Вначале Есаул не чувствовал ничего, кроме тяжелой руки старика. Затем из холодной ладони пролился едва ощутимый ручеек тепла. Стал просачиваться в тело, омывал грудь, проникал в дыхание, освещал изнутри таинственный сумеречный мир мыслей и чувств. Эти мысли и чувства утрачивали свою хаотичность, успокаивались, как укрощенные вихри. Светлели, приходили в гармонию. И от этого — сладость, умиление, благодарность духовному отцу и его небесному покровителю Государю Императору, и Отцу Небесному, сидящему среди звезд и радуг на алмазном троне, озаряющем мирозданье несказанной любовью.
Есаул чувствовал, как его коснулась любовь, — так весной касается лица ветка цветущей яблони. В сердце не было отмщения. Тяготивший его «план» отступил и растаял, как кристаллик снега на горячих губах. Любовь прибывала — то молились о спасении России все новые и новые заступники, от древних святых Бориса и Глеба до последнего, Евгения Родионова, сложившего голову на чеченской войне. Слезы текли из глаз Есаула. Он что-то шептал, любил всех, и живых и мертвых, ненаглядную, сберегаемую любовью Россию.
Увидел, как на сухой доске из черных скважин показались два зеленых побега. Стали расти, увеличивались. На них распускались свежие листья, завязывались бутоны.
В серебряном подсвечнике вдруг разом зажглись все свечи. В келье стало светло. Запылали повешенные перед образами лампады, и келья чудесно озарилась. Бутоны один за другим раскрылись — распустились две дивные алые розы. Благоухали, источали ароматы неземного сада. Из одного цветка в руку старца капнула кровь. Алая капля дрожала на худой стариковской ладони. Из красной капли вылетел соловей. Крохотными ножками пробежал по схиме, перескочил на плечо старца и дивно запел.

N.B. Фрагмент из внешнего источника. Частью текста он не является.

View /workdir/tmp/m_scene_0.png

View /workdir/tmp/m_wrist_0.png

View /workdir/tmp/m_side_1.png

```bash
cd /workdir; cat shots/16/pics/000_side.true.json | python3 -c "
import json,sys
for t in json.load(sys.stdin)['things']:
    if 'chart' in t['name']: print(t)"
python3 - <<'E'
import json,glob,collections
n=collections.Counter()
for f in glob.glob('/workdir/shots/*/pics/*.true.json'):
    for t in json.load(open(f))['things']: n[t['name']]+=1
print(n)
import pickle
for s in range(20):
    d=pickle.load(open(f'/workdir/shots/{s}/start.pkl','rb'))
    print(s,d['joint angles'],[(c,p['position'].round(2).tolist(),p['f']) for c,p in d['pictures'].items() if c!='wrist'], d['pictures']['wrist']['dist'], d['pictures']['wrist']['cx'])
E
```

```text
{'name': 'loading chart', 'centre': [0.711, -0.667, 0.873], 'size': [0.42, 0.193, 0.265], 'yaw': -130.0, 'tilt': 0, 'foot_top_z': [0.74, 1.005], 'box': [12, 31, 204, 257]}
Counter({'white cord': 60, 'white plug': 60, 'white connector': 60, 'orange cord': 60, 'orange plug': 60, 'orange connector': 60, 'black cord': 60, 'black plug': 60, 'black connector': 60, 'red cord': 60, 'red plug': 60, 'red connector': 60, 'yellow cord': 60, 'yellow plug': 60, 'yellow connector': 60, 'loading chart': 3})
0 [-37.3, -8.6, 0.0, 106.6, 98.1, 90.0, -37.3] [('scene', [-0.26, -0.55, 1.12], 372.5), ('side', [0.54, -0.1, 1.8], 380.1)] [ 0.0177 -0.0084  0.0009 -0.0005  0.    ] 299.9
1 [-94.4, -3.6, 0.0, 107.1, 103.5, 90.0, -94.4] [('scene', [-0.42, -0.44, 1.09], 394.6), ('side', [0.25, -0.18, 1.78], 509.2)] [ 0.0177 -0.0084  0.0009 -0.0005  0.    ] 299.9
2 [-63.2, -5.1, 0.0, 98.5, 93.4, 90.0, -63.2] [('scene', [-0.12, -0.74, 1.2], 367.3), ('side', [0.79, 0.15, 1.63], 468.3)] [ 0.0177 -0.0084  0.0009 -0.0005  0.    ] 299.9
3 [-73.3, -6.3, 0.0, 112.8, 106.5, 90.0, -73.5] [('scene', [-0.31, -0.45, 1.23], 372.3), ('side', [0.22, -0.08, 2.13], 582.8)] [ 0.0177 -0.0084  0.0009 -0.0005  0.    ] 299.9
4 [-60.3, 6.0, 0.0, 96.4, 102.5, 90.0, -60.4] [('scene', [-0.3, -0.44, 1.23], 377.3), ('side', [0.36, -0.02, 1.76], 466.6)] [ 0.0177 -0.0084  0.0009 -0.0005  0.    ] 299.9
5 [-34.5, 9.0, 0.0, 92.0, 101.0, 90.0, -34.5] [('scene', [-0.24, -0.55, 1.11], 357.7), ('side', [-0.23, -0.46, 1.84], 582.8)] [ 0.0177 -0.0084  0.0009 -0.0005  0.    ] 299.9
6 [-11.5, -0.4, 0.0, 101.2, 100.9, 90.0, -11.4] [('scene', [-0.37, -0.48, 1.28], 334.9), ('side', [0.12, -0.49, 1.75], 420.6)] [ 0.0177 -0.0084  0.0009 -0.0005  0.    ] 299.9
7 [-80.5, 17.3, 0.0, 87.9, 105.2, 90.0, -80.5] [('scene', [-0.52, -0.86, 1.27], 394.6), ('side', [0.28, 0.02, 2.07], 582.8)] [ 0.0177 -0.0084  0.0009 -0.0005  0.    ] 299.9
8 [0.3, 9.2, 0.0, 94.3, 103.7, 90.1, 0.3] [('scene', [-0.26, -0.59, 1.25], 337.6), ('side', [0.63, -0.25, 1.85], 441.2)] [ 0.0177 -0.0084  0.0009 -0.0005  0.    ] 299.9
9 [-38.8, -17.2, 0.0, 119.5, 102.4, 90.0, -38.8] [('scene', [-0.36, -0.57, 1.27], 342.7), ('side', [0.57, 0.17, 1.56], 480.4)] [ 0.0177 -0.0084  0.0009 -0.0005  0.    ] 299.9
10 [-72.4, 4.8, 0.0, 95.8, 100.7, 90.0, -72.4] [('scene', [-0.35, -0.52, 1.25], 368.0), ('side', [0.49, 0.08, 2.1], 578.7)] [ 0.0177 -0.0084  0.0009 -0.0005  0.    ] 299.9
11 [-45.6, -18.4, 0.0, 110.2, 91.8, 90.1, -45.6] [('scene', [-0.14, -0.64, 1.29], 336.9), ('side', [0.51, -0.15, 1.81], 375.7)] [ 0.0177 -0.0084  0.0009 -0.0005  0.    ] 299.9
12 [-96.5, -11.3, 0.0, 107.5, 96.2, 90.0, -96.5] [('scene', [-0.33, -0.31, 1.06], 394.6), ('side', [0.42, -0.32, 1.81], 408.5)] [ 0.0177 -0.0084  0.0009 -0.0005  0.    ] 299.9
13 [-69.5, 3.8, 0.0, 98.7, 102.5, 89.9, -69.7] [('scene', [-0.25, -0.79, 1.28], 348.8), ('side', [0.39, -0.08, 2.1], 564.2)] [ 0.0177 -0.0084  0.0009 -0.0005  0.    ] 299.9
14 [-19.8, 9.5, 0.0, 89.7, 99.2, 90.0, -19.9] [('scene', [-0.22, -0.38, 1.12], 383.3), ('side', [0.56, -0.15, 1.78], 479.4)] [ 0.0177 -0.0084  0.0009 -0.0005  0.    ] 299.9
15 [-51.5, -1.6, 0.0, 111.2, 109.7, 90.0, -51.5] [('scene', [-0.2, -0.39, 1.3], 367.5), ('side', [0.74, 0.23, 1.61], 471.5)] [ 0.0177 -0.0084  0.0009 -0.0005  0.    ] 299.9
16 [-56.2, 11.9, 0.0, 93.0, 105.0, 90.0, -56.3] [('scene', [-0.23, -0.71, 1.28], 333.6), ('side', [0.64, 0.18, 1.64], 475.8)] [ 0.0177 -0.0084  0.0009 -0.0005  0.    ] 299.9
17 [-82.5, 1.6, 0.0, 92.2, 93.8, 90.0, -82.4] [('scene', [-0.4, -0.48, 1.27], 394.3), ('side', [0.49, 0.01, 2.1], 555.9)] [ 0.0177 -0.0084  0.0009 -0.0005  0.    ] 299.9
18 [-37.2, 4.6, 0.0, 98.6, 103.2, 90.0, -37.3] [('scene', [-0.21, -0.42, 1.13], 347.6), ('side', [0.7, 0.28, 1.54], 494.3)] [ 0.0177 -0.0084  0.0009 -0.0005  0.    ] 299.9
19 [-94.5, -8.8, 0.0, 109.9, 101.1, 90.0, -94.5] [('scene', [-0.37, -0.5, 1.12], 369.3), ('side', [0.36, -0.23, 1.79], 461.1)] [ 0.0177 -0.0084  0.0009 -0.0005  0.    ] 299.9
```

Есаул плакал от счастья, слушая соловья.
Глава двадцать девятая
Между тем в монастыре разворачивалось действо. Процессия монахов с чернобородым игуменом смешалась с пассажирами теплохода, обходила монастырские храмы, огибала часовни, двигалась вдоль источников и святых колодцев. Двери в церкви были наглухо заперты. В окнах монашеских келий не теплились лампады и свечи. Стены соборов, столпы колокольни слабо светились. Золото куполов и крестов отливало в небесах черным блеском. Булыжная дорога, ведущая через монастырь, ремонтировалась, и булыжники были сложены грудой, напоминавшей пирамиду отсеченных голов. Игумен с черной ассирийской бородой держал перед грудью потир, накрытый серебряным покровом, величественно, важно вышагивал. За ним следовал Словозайцев, в черном облачении, в капюшоне. Держал в руках высокий шест с хоругвью. Но вместо святого образа на ней был начертан зверь — по виду козел с четырьмя рогами, на перепончатых лапах, с птичьим хвостом и ветвистым деревом, выраставшем из козлиной спины. Следом шагал Добровольский, в том же островерхом облачении, похожий на капуцина. Держал высокое древко с флагом, на котором были полумесяц, солнце, летящая комета, ползущая змея, жалящая орла. Флаг был усеян каббалистическими знаками, вместо навершия болтался бычий сухой пузырь, в котором гремели горошины. Монахи в процессии несли закопченные фонари. Другие поддерживали бамбуковые палки, на которых высоко волновался зубчатый длиннохвостый дракон. Гости все были в черных покрывалах и капюшонах, скрывавших лица. Над процессией уныло и мерно бил колокол.
Сквозь малые ворота покинули монастырь, вышли на просторную сырую луговину, окруженную высокими деревьями. Сквозь черные стволы и кустистые заросли горело золотое зарево стоящего у пристани теплохода. Монастырская стена мучнисто белела. Посреди луговины в сумерках находилось место, освобожденное от дерна, — обширная остроконечная пентаграмма, в каждом углу которой высился могильный холм. «Могила пяти братьев» была без крестов, без надгробий, — вырезанная в дерне звезда, упокоившая в своих лучах основателей утопической красной империи. В стороне от звезды был сложен сруб, Завалены смолистые ветки, — жертвенник всесожжения. Монахи обступили одну из могил, повторяя кромки звезды, освещая фонарями могильное возвышение, без цветка, без травинки, без знака. Чуть поодаль на лугу стоял грузовичок с открытым кузовом. Под брезентом скрывалось какое-то оборудование, напоминавшее прожектор. Было сыро, сумрачно, трава отекала росой, черные купы деревьев круглились на тусклом небе.